We have all the data that we need.

You have already mentioned the Lambert-Beer law.

For the solution of a single compound S in a cuvette of width d, the absorbance $E_\lambda$ at a particular wavelength $\lambda$ is proportional to the concentration $c$ of S.

\[E_\lambda = \log_{10}{\left(\frac{I_0}{I} \right)} = \epsilon_\lambda\cdot c \cdot d \]

A higher concentration of S will result in higher absorbance.

Now imagine that the light-absorbing molecules S are linked together by units that do not absorb the light at the wavelength observed.

Let's compare two equimolar solutions of $$\ce{-linker-S-linker-S-linker}$$ and $$\ce{-linker-S-linker-S-linker-S-linker-S-linker-S-linker}$$

The second will show a higher absorbance, since the concentration of S is higher!

Now let's have a look at equimolar solutions of different compounds S1 and S2 and their absorbance.

We have outlined above that the absorbance $E_\lambda$ is proportional to the concentration of the light-absorbing species.

But apparently, different compound to not all absorb the same at a particular wavelength!

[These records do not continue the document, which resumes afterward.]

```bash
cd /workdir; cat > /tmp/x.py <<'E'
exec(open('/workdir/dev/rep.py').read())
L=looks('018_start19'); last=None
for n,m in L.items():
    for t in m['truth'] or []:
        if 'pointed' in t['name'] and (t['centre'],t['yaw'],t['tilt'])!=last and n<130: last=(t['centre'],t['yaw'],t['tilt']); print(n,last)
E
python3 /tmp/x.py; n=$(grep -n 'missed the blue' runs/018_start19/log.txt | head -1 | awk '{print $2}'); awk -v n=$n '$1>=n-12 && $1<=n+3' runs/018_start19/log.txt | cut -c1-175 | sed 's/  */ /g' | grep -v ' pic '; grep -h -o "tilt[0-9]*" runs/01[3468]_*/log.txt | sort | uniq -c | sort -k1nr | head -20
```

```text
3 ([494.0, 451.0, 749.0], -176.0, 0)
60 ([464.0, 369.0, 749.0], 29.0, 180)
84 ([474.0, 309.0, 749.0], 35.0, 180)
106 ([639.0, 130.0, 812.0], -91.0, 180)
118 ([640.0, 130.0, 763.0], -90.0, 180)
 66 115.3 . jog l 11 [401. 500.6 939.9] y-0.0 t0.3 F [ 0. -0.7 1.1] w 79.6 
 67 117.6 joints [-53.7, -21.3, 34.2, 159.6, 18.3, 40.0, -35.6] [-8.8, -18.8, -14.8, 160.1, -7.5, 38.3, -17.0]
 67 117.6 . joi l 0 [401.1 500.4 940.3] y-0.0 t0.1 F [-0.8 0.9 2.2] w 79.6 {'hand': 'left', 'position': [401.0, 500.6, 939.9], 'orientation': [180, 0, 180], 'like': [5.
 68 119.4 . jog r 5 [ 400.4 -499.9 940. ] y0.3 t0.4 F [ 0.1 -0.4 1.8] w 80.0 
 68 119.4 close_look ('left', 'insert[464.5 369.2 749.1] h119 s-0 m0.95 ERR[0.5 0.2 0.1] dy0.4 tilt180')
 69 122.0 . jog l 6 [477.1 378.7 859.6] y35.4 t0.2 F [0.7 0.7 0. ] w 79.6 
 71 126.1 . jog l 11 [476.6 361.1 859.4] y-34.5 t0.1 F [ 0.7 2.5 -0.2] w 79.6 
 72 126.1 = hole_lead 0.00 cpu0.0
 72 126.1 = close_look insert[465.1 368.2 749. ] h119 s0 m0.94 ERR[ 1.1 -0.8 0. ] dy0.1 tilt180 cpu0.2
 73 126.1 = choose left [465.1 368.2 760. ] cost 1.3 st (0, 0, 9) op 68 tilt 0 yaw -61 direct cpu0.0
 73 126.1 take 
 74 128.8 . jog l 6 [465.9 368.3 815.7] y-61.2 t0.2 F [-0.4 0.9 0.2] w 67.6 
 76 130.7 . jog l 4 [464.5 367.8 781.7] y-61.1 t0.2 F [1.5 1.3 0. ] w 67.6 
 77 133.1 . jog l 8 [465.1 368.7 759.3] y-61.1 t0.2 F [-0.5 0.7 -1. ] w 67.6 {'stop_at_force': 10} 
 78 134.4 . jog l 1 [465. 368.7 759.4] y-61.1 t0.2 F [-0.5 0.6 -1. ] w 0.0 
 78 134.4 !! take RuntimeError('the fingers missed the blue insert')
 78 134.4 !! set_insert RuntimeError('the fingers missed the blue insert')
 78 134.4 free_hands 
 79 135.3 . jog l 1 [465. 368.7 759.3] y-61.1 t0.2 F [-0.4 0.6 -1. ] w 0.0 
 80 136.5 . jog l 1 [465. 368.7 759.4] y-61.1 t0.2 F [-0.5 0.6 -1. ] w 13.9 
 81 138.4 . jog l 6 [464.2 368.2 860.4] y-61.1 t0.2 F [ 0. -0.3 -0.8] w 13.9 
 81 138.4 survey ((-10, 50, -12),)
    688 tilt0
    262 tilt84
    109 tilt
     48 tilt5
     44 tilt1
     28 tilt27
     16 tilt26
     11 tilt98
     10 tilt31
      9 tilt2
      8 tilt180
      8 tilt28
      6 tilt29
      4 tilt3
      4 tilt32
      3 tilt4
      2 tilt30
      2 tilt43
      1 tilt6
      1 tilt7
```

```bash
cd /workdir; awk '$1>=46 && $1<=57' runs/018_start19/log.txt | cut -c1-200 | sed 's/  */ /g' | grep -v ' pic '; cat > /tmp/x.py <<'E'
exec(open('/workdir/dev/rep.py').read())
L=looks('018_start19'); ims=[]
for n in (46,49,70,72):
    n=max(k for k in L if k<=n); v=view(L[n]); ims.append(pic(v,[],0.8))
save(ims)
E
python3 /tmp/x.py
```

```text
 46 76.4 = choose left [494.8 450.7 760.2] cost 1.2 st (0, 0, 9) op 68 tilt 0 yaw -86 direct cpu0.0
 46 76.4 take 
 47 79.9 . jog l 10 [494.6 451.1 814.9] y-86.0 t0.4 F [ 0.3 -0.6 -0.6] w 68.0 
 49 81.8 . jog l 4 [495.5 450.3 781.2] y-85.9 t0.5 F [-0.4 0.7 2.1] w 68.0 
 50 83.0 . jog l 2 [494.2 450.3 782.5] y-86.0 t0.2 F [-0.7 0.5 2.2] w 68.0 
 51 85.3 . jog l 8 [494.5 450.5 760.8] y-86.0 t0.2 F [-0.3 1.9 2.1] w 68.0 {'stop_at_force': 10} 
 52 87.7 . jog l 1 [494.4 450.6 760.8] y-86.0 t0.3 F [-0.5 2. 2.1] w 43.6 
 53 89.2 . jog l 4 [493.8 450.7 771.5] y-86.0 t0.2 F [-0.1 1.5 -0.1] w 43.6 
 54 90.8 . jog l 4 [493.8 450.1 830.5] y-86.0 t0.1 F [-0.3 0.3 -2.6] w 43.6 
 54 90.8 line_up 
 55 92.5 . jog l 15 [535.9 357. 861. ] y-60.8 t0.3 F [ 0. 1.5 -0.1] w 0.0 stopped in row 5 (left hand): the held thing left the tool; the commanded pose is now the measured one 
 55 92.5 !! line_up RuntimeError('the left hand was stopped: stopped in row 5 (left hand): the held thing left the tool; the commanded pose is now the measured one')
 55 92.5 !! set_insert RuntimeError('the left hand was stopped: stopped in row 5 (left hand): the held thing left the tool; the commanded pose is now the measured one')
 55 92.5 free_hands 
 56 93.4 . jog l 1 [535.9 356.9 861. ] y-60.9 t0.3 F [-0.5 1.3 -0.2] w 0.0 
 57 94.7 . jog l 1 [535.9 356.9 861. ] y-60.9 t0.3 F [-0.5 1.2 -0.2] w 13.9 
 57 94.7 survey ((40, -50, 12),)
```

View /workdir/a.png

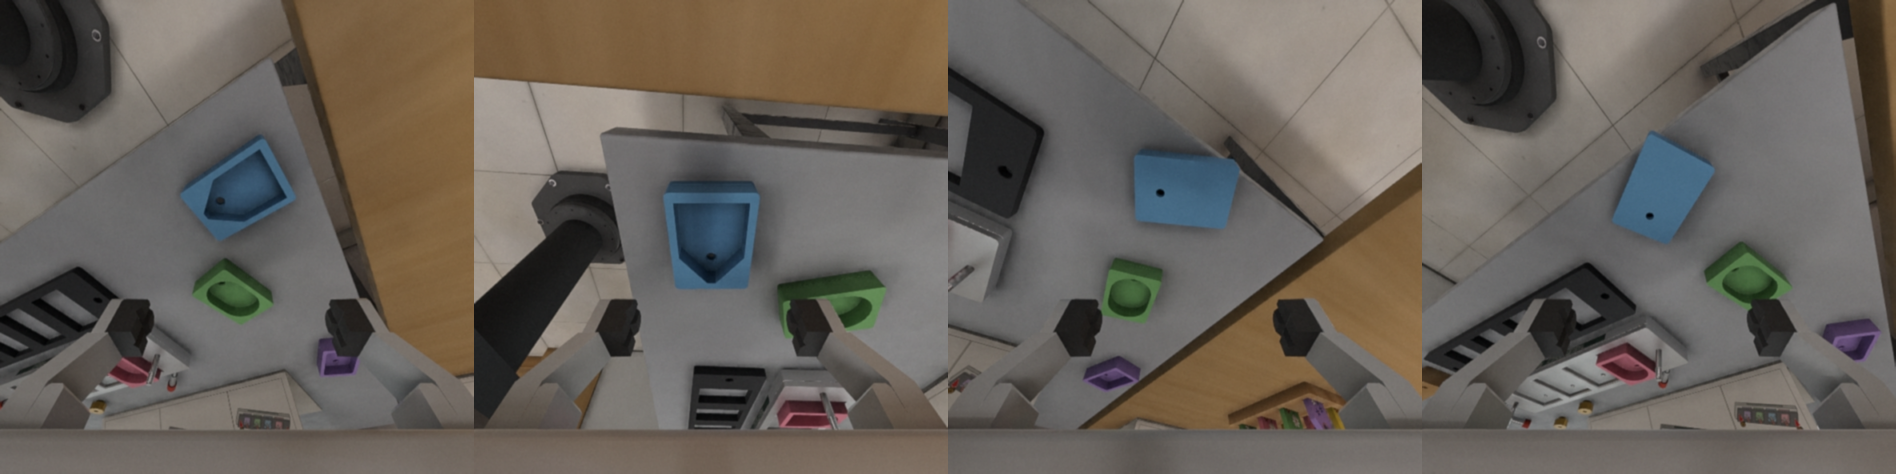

Exactly this is expressed with the molar absorption coefficient $\epsilon_\lambda$. The higher $\epsilon_\lambda$, the stronger the attenuation of incoming light. Note that $\epsilon_\lambda$ is

  • always given for a particular wavelength
  • a compound-specific constant

Let's tie the pieces together!

  1. When light-absorbing units are linked together by 'blind' linkers, the effective concentration of the absorbing units counts.
  2. Different compounds can absorb at the same wavelength, but due to their specific $\epsilon_\lambda$, they will do this to different amounts.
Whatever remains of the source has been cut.